Greetings from sunny Florida! Please accept my apologies for lack of blogging–Tuesday was spent scrambling to wrap up all of my work before vacation, and now that I’m here, there’s been someone constantly talking to me every moment, which is less than conducive to blogging! 😉
This Sunday, I’m running my fifth half marathon in Miami with Paula and Michelle. Unlike every other half I’ve run, I didn’t train specifically for this race. Of course, I’m training for a full marathon in April, but this was kind of a last minute decision.
Despite the fact that I’m definitely in shape to run it, and I’ve run plenty of races before, I still feel jittery about it. I’m not sure exactly why I’m doubting myself right now, but for some reason, running a race on Sunday suddenly feels like a horrible idea.

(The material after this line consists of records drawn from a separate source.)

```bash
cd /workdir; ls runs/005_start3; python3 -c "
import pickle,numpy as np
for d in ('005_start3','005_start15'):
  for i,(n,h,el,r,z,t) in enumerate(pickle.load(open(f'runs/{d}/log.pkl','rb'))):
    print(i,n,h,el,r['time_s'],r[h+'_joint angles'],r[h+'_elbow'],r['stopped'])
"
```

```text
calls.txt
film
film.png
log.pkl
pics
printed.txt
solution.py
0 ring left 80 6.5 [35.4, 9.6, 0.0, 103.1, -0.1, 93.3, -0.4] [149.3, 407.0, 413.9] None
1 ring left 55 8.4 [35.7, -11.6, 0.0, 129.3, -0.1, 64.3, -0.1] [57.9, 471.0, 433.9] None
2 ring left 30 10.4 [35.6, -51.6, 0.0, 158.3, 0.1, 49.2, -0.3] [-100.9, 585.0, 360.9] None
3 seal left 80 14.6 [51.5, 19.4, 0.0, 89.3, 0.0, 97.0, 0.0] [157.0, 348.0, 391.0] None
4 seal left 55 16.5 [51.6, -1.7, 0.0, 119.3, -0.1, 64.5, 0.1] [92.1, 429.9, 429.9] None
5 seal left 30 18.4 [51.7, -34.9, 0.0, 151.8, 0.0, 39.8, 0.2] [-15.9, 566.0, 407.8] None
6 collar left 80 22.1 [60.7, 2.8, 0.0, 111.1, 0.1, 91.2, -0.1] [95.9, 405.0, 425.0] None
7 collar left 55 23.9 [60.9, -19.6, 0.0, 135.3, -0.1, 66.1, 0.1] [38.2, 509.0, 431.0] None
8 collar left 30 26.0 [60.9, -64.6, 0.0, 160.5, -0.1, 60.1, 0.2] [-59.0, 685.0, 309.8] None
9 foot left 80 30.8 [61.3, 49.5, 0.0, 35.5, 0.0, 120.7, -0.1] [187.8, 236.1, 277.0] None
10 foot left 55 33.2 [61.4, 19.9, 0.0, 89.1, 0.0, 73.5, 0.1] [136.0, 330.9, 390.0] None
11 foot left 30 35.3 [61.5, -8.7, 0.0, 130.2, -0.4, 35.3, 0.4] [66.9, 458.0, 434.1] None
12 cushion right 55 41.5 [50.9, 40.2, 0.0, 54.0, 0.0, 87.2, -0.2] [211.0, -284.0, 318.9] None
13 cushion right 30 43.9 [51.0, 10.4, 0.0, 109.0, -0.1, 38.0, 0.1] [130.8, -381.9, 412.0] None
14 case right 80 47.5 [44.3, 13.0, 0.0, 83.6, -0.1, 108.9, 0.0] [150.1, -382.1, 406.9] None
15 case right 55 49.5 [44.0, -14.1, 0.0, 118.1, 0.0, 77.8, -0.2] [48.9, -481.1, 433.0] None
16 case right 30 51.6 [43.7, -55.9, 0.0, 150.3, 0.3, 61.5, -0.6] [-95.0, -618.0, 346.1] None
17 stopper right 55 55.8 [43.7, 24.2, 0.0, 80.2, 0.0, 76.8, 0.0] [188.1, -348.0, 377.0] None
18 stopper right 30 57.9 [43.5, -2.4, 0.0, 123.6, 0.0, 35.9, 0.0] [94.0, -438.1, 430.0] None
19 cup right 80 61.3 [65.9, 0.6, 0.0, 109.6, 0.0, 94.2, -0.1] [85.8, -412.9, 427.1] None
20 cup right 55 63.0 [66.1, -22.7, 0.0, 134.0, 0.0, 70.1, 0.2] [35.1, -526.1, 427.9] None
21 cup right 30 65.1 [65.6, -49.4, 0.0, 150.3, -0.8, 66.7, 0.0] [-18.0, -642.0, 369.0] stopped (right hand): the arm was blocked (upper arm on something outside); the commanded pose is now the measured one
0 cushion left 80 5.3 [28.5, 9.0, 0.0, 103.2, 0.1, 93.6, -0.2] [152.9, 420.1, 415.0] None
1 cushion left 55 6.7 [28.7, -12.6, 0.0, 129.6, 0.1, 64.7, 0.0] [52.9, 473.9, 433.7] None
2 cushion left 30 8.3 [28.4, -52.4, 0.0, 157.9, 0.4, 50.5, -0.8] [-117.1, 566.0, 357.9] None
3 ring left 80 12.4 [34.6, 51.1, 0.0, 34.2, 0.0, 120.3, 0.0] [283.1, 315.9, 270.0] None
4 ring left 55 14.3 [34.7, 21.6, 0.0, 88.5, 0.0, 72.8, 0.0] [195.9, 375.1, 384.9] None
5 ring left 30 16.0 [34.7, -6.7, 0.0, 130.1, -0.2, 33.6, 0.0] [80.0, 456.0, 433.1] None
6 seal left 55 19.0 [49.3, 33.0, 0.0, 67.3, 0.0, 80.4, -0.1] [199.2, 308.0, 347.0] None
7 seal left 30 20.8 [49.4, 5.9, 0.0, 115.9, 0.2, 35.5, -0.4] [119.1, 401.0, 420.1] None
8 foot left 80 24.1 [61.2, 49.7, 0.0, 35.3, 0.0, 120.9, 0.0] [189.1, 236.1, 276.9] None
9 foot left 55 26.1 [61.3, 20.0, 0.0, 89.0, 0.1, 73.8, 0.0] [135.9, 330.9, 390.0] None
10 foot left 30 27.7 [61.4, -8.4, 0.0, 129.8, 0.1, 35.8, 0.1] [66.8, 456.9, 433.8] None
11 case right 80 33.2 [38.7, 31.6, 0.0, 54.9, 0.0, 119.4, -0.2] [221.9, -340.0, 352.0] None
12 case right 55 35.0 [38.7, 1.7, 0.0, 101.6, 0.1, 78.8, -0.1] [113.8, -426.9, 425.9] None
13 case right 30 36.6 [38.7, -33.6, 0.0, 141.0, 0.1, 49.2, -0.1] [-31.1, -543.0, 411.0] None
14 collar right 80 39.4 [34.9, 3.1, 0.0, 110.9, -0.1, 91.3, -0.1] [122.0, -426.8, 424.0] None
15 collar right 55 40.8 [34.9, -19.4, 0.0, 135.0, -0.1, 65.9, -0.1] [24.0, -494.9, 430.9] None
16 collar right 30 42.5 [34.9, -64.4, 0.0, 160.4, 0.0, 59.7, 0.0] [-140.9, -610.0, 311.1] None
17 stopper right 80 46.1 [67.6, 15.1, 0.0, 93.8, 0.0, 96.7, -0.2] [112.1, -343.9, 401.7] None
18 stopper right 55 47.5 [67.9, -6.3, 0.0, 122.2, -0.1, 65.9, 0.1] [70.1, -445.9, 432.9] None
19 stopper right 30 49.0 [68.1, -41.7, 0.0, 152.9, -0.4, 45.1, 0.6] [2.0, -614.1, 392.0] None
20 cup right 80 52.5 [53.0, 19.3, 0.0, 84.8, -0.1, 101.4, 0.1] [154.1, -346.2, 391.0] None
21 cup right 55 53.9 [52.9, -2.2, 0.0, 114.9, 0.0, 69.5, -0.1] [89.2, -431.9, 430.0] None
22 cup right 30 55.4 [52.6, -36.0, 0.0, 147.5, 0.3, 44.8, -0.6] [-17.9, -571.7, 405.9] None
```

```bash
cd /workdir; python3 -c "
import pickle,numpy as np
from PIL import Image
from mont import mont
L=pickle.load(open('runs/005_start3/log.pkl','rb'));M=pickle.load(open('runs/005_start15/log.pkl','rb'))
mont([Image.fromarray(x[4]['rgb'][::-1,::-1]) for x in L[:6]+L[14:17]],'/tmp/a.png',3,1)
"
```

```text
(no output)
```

I had jitters before my last half, too, but in an excited kind of way. This feels more like nerves–or, to be more specific, fear. That and the fact that over the last few weeks, I’ve been sore, which makes me think I’m already overtraining for the marathon. I thought at first that maybe it was just the extra strength training I’ve been doing, but I laid off this week, and my legs are still pretty achy.
Besides all that, I’ve just been feeling “off” lately. I can’t put my finger on it, but my body just isn’t right. My stomach has been bugging me, I feel dehydrated, I’m generally just not operating at fully capacity. Then there was my fall earlier this week–not that I fell as hard as I usually do, but I think it’s messing with my head. Oh, and I thought it would be a good idea to climb a fence this morning, so my hands are all scratched up from that. As in, blood running down my wrist during my run–bull in a china shop, I tell ya.
I’m sure everything will be fine.
I’ll have a really bad race . . .
I don’t want that to happen, but I’m mentally preparing myself for it, just in case.
On the bright side, this afternoon, I’m going to the beach. So there’s that. 🙂
Does anyone else get anxious before every single race? Or am I alone in this particular facet of my craziness???